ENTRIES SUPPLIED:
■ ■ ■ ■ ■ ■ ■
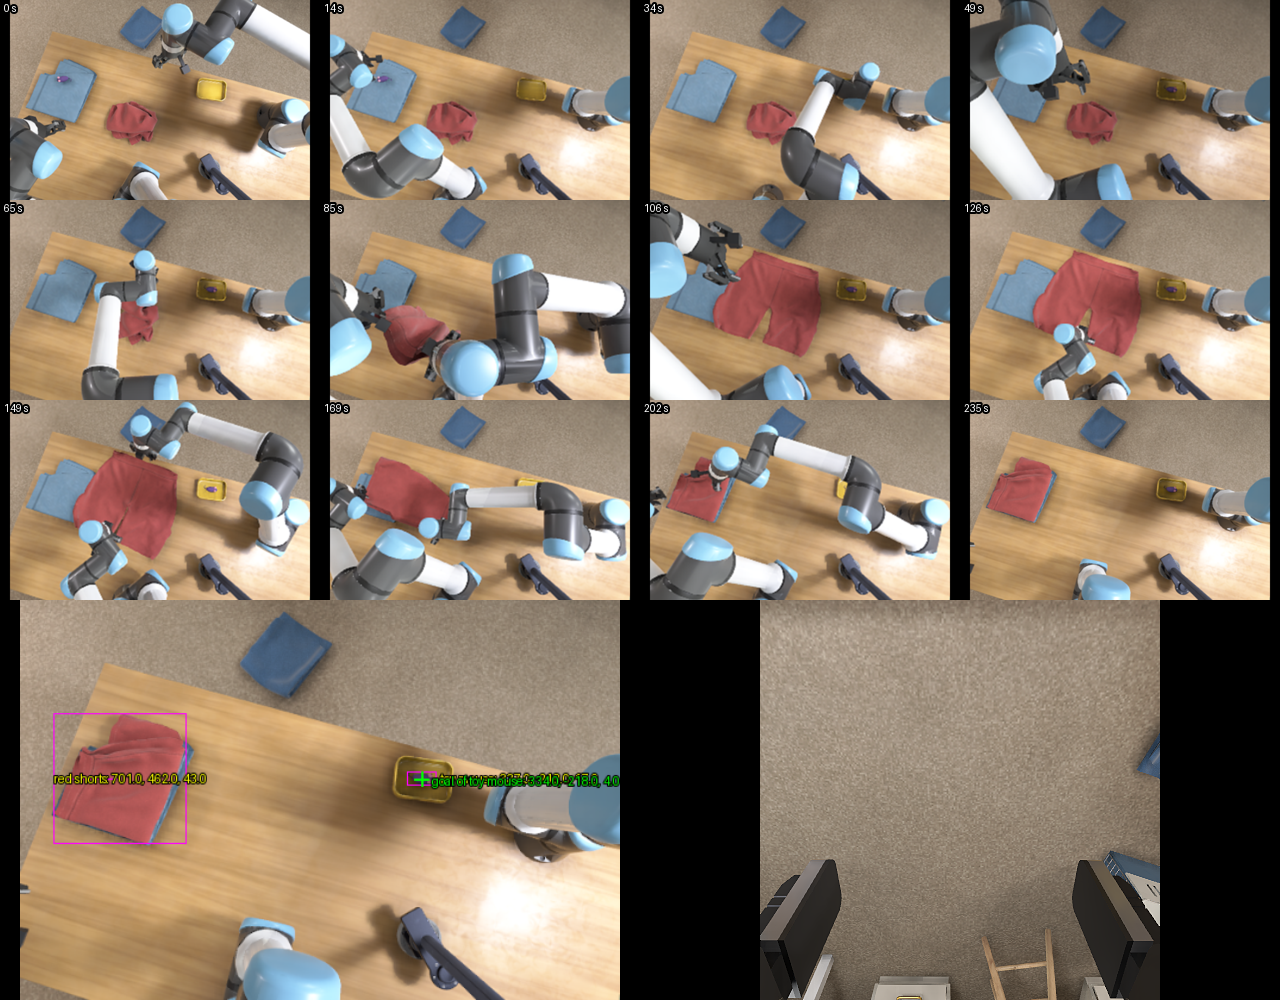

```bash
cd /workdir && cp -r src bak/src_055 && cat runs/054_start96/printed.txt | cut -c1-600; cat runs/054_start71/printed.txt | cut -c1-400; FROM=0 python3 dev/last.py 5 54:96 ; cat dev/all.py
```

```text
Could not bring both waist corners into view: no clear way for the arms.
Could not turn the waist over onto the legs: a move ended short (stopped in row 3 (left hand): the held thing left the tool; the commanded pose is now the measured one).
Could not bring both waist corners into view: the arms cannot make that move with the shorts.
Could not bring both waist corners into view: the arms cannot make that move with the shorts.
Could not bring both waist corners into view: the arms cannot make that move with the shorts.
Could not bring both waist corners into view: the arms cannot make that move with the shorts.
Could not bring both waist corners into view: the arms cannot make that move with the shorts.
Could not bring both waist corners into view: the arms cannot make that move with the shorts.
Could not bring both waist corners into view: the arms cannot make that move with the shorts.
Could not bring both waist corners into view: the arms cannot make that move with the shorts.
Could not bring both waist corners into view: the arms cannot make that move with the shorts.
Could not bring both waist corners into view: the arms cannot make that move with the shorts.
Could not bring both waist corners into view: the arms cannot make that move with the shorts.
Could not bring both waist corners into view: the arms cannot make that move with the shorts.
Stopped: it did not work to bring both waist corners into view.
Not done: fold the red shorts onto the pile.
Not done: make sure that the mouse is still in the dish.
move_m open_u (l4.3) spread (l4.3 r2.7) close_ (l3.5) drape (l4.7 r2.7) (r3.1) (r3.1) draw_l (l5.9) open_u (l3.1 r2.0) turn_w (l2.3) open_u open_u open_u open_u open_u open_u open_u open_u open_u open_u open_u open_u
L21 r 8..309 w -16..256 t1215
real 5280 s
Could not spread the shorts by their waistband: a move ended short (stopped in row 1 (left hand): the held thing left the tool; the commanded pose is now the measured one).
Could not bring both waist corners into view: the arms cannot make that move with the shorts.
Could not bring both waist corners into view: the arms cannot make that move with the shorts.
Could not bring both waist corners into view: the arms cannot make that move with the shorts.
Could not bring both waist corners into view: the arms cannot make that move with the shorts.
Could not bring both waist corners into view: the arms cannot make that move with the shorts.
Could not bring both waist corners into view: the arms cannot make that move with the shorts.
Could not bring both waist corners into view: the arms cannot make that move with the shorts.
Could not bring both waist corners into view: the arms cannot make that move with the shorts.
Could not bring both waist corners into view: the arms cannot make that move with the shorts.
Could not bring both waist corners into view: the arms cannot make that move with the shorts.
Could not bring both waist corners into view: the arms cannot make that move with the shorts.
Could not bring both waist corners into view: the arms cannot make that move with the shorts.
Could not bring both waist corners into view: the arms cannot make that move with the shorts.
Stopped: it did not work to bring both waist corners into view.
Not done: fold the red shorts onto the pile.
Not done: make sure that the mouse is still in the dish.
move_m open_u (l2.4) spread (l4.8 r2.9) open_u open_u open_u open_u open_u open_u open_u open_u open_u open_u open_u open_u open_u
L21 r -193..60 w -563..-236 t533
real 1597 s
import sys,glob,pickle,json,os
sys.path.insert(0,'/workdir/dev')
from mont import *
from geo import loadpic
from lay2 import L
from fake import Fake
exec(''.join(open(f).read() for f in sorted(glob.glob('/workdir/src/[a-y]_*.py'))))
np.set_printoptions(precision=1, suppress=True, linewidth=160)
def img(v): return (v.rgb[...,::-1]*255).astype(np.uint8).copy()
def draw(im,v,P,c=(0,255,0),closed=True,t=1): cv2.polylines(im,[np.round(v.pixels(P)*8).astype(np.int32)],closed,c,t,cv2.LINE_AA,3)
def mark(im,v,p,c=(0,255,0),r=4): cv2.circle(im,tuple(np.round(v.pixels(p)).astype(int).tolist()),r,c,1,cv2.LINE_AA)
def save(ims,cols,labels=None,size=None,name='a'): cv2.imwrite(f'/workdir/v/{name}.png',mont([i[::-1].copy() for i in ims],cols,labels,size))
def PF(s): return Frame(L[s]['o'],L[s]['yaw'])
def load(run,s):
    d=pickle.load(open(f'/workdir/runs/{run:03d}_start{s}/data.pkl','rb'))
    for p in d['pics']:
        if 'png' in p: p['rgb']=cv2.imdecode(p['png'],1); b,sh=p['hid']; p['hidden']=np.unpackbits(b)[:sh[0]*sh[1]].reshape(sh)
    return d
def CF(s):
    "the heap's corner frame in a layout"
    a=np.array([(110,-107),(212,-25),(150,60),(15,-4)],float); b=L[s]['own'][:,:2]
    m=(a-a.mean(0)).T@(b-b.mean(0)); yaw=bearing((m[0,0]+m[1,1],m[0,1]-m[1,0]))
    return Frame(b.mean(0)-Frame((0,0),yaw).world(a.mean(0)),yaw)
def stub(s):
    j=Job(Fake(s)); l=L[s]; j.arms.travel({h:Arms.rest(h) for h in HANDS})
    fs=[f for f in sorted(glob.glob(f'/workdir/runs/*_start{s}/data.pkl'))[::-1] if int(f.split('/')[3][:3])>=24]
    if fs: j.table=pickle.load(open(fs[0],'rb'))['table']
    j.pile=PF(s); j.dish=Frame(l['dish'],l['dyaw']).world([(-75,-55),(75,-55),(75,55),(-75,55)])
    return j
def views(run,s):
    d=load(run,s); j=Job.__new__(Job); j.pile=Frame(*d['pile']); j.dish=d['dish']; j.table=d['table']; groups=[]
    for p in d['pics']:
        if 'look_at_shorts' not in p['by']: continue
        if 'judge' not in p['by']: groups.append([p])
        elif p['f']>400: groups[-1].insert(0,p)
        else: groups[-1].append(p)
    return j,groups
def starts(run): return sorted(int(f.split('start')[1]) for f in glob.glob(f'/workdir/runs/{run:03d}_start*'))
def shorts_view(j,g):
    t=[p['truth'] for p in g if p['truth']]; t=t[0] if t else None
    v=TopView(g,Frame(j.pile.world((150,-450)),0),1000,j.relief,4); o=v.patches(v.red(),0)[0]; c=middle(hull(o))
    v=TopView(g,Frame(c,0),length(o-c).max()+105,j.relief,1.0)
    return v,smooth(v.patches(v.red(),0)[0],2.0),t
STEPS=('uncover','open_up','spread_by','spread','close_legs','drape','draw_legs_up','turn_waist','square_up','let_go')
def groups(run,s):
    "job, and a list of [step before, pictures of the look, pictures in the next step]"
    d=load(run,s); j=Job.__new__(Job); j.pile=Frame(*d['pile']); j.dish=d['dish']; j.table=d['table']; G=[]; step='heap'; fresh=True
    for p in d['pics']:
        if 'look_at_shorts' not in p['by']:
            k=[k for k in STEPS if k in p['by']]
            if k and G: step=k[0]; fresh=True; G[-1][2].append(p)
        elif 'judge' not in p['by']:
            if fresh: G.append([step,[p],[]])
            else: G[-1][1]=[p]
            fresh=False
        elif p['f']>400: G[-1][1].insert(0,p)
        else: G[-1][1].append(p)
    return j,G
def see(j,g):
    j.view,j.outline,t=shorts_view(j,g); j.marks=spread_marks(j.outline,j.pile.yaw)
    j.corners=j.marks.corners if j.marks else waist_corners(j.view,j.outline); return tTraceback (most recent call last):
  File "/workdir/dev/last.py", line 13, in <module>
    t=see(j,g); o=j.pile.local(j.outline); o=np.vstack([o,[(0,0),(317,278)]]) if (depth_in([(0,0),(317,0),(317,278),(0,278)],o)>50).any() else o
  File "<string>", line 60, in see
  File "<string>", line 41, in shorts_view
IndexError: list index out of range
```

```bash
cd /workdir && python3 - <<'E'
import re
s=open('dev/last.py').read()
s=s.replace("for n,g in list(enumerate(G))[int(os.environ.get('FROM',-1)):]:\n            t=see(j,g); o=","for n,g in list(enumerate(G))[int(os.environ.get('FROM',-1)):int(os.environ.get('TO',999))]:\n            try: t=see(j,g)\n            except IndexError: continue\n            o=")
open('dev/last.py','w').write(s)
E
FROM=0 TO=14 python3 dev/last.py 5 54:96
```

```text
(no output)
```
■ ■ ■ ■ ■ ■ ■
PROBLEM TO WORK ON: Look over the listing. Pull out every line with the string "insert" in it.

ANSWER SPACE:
sys.path.insert(0,'/workdir/dev')
        elif p['f']>400: groups[-1].insert(0,p)
        elif p['f']>400: G[-1][1].insert(0,p)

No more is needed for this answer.